As the diagram below shows, how we react to the messages being sent from the “injured” area is a lot more complicated than simply responding to the nociceptive signals from the nerves. On top of these we have complex interaction of thoughts, emotions and previous experiences which all add together to become the output that we think of as pain.  This can mean that not only can the brain choose to ignore signals coming in it can also heighten others be they from a particular area or if our emotional state or stress levels are such that you might feel more pain than one might expect or when there there is no apparent cause.

 

pain model

Over time we can become sensitised in an area, local sensitisation, where the area is much more likely to respond to even minor provocation by sending signals to the brain that there has been some serious damage to the tissues. We can also get sensitisation in the spinal cord and brain, central sensitisation. With constant or repeated signalling we become very good at registering pain as the pathways become “ingrained” with constant use.

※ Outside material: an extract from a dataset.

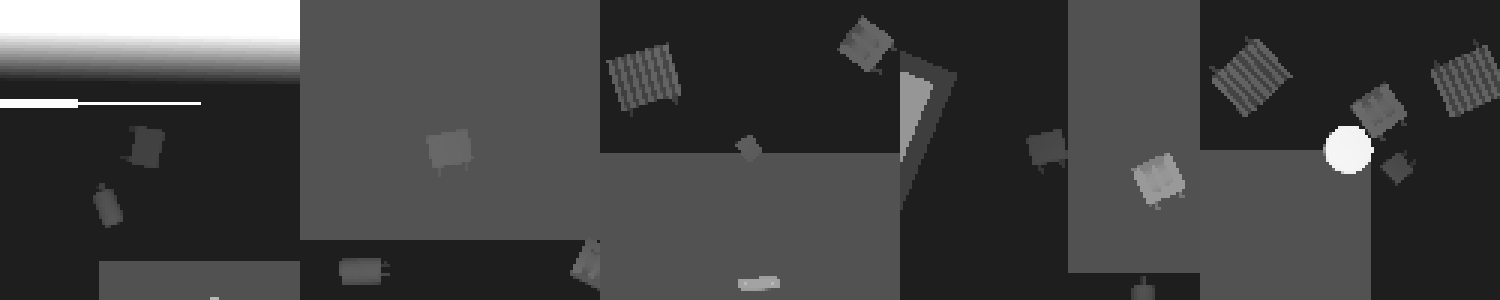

Dr Lorimer Moseley talks about it here in an article entiltled “Pain is in the mind, but not the way you think”

This is where our understanding of pain itself becomes part of a vicious cycle. We know that as pain persists the nociception [danger signalling] system becomes more sensitive. What this means is that the spinal cord sends danger messages to the brain at a rate that overestimates the true danger level. This is a normal adaption to persistent firing of spinal nociceptors. Because pain is (wrongly) interpreted to be a measure of tissue damage, the brain has no option but to presume that the tissues are becoming more damaged. So when pain persists, we automatically assume that tissue damage persists.

I think it goes like this: “more pain = more damage = more danger = more pain” and so on and so forth.

Central sensitisation is likely something that happens in a mild form to many people and is a likely cause for many cases of back pain. In the most severe cases even light touch can cause a high degree of pain.

The complex interaction of the biological, social and psychological aspects of form what we know of as the BioPsychoSocial model of pain. The idea that there isn’t just one thing that causes us to feel pain but many different and varied things is very important, especailly in tose cases where the pain has been a long standing issue be it “constant” or more intermittent episodes.

3circledesign (1)

Hopefully this helps you understand why we can still feel pain long after the initial injury.